Component Architecture

+-------------------------------------------------------------+
|                        WebApi (REST)                        |
+-------------------------------------------------------------+
|  ApiServices: Agent, Interaction, Capsule, App, etc.        |
+-------------------------------------------------------------+
|  +-------------+ +-------------+ +-------------------------+ |
|  |   AiModels  | | Connectors  | |  ExternalOperations     | |
|  | (Anthropic, | |  (OpenAPI,  | |   (Tool execution)      | |
|  |   OpenAI)   | |    MCP)     | |                         | |
|  +-------------+ +-------------+ +-------------------------+ |
+-------------------------------------------------------------+
|  Process Runners: App, Interaction, Capsule, CodeGen        |
+-------------------------------------------------------------+
|  +----------------------------------------------------------+|
|  |          Cogniscript Virtual Machine                     ||
|  |  (Compiler -> Assembler -> VM -> Standard/Maitento Lib)  ||
|  +----------------------------------------------------------+|
+-------------------------------------------------------------+
|  Data Layer: MongoDB Repositories + Entity Framework        |
+-------------------------------------------------------------+
|  Infrastructure: MessageBus (RabbitMQ), Storage, VFS        |
+-------------------------------------------------------------+

Major Subsystems

Core Runtime

  • CogniscriptCore - VM core implementation
  • CogniscriptCompiler - Script compilation
  • CogniscriptAssembler - Bytecode assembly
  • CogniscriptVirtualMachine - VM execution engine
  • CogniscriptStandardLibrary - Standard library functions
  • CogniscriptMaitentoLibrary - Maitento-specific syscalls

Process Runners

  • AppProcessRunner - Application execution
  • InteractionProcessRunner - AI interaction execution
  • ConversationRunner - Conversation handling
  • CodeGenerationProcessRunner - AI-assisted code generation
  • CapsuleProcessRunner - Capsule sandbox execution
  • ProcessScheduler - Scheduled task execution

AI and Integration

  • AiModels - AI model integrations (Anthropic, OpenAI)
  • Connectors - External APIs (OpenAPI, MCP)
  • ExternalOperations - External operation execution
  • McpProxy - Model Context Protocol proxy

Data and State

  • Data - MongoDB repositories (25+ implementations)
  • Entities - 373 domain entity classes
  • Storage - File storage abstraction
  • VirtualFileSystems - VFS implementation

Core Concepts

Tenants

A Tenant represents an isolated organizational unit within Maitento. All resources (users, interactions, files, processes) belong to a tenant, providing multi-tenancy isolation.

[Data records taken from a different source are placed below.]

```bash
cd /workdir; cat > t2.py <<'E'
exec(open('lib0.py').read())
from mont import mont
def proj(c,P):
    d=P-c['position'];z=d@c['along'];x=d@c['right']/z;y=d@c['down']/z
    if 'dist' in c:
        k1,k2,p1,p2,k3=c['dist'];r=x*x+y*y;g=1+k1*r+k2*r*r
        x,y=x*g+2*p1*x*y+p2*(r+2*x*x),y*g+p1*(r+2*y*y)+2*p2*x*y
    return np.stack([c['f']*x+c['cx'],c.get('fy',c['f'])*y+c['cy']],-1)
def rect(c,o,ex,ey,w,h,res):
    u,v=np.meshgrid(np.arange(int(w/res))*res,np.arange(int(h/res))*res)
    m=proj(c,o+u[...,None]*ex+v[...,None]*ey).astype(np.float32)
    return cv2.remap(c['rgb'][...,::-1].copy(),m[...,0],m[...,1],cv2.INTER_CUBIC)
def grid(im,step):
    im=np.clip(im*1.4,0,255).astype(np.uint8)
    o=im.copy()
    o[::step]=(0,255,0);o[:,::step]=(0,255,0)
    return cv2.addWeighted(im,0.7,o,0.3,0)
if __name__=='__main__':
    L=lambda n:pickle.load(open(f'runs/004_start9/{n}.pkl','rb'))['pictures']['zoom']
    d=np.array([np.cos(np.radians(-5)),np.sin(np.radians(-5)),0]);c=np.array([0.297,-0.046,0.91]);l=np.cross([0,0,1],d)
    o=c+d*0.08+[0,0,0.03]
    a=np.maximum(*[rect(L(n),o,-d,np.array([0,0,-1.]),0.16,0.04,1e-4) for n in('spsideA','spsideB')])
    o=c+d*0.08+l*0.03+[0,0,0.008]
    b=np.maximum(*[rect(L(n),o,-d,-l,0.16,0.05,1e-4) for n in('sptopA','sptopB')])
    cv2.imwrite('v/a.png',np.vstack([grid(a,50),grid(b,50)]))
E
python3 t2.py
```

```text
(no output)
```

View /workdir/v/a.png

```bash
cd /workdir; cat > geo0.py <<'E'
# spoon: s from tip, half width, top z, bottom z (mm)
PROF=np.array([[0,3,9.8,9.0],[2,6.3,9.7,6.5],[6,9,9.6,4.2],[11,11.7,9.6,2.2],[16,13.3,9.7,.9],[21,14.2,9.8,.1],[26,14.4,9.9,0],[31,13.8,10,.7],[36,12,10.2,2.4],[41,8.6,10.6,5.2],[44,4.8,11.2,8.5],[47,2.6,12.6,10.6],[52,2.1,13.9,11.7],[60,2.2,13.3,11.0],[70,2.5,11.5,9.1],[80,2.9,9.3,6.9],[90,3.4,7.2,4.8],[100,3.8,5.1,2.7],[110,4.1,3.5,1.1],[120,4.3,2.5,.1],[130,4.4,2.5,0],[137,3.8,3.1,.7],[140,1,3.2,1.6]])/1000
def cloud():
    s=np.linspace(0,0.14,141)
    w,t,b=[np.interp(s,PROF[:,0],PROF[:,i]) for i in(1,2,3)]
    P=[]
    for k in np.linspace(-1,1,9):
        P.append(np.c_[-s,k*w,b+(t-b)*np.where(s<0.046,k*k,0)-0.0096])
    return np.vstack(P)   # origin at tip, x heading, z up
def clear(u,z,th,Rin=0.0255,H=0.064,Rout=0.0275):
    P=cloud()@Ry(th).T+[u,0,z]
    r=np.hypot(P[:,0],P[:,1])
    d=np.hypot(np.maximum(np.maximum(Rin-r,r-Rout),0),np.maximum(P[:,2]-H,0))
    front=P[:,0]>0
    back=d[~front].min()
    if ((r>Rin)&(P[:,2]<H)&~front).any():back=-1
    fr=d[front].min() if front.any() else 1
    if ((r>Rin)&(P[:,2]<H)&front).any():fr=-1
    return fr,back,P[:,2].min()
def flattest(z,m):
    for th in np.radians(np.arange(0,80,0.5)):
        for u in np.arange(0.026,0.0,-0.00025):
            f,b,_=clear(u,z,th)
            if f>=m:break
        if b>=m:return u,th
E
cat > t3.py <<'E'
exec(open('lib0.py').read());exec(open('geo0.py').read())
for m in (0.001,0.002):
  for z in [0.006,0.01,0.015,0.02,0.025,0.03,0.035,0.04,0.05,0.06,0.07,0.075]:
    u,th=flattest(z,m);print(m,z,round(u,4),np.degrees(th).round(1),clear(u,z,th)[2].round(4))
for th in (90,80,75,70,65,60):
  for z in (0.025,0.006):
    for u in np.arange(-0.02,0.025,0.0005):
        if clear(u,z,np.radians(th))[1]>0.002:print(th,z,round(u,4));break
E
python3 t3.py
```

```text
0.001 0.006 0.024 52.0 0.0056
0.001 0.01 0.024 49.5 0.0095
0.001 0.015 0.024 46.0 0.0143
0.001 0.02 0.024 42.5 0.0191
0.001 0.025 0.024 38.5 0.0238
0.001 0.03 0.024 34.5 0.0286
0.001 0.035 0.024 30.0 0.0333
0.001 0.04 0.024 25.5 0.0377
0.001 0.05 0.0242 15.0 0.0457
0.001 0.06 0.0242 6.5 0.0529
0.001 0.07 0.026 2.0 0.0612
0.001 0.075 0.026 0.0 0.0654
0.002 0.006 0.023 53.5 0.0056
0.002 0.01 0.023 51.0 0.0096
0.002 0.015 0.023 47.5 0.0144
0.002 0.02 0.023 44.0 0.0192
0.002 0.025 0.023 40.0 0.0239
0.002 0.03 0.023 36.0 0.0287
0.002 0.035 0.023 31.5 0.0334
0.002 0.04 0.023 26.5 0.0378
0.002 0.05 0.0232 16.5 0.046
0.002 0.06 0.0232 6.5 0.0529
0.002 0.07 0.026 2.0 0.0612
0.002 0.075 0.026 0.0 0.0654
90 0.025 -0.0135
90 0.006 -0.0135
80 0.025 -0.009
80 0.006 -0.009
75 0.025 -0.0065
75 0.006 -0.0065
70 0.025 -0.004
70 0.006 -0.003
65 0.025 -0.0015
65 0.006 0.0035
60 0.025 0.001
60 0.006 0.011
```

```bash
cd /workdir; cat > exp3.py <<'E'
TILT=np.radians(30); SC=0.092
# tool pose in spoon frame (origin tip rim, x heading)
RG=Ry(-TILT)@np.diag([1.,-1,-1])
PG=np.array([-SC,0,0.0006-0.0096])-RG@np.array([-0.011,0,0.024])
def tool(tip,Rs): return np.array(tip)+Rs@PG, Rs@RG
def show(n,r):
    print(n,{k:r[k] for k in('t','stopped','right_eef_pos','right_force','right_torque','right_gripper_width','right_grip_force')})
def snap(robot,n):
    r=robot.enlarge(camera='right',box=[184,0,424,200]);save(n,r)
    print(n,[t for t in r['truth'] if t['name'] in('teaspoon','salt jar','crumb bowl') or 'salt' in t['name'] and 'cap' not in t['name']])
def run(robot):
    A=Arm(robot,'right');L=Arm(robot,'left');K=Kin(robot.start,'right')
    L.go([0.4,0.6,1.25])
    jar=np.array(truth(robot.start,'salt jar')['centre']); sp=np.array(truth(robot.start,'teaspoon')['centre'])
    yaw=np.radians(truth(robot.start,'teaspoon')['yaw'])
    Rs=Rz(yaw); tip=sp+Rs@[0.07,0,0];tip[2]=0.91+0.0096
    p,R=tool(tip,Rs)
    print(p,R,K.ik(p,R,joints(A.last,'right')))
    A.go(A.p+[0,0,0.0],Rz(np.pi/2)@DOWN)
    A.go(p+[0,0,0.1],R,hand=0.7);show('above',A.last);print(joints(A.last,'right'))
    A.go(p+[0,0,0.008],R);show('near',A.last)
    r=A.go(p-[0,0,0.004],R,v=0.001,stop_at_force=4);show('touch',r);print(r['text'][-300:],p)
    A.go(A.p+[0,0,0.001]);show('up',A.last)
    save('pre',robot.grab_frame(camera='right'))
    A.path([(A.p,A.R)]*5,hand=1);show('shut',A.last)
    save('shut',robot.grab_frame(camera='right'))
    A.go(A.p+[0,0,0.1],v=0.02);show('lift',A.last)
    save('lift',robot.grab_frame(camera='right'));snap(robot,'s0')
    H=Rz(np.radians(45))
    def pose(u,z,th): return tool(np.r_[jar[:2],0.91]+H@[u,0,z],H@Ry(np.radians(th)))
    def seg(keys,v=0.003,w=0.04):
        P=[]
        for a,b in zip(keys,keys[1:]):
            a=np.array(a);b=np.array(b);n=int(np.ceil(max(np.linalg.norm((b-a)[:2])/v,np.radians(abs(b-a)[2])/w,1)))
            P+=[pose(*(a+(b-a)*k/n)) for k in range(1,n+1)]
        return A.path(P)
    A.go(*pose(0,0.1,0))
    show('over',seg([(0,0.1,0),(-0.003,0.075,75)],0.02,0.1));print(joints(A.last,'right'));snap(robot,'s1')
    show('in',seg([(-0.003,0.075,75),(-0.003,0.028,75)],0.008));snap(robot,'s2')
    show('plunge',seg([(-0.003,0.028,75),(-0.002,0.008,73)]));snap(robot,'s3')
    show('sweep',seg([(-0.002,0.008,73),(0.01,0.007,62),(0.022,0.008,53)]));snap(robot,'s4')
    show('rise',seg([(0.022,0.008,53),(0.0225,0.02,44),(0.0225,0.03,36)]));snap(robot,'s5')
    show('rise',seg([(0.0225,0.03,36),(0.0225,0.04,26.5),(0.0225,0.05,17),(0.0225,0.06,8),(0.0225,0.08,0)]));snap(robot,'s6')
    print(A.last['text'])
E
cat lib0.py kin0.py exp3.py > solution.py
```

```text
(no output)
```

  • Each user belongs to exactly one tenant
  • Resources are scoped to tenants via TenantId
  • API authentication includes tenant context via JWT claims

Namespaces

Namespaces provide logical grouping and organization of resources within a tenant. They enable:

  • Resource naming without collisions
  • Logical separation of projects or environments
  • Reference resolution via @ref("namespace.resourceName")

Processes

Maitento uses several types of processes, each serving different purposes:

Process TypePurposeRunner
Interaction ProcessExecutes AI-powered interactions with agentsInteractionProcessRunner
App ProcessRuns Cogniscript applicationsAppProcessRunner
Capsule ProcessManages containerized sandbox environmentsCapsuleProcessRunner
Code Generation ProcessAI-assisted code generation workflowsCodeGenerationProcessRunner

Each process has a lifecycle managed by its runner, with states tracked and communicated via the message bus.

Interactions

Interactions are the primary way to engage AI agents. They define:

  • Which agent(s) participate
  • Input parameters and prompts
  • Output schemas
  • Available external operations (tools)

Interaction types include:

  • OneShot - Single-turn interactions
  • RoundRobin - Multi-turn conversations with multiple agents
  • Managed - Programmatically controlled interactions
  • Routed - Dynamic agent routing

Agents

Agents are AI entity configurations that define:

  • The underlying AI model (e.g., GPT-4, Claude)
  • System prompts and behavior guidelines
  • Available functions/tools
  • Response format constraints

Capsules

Capsules are containerized sandbox environments that provide:

  • Isolated execution environments
  • Package management
  • File system mounts
  • User management
  • Startup commands

External Operations

External Operations are callable tools that agents can invoke:

  • OpenAPI Operations - REST API endpoints with schema definitions
  • MCP Operations - Model Context Protocol tools

Authentication

Maitento supports multiple authentication schemes to accommodate different use cases.

Authentication Methods

1. JWT Bearer Authentication

Standard JWT token authentication using RSA-SHA256 signed tokens.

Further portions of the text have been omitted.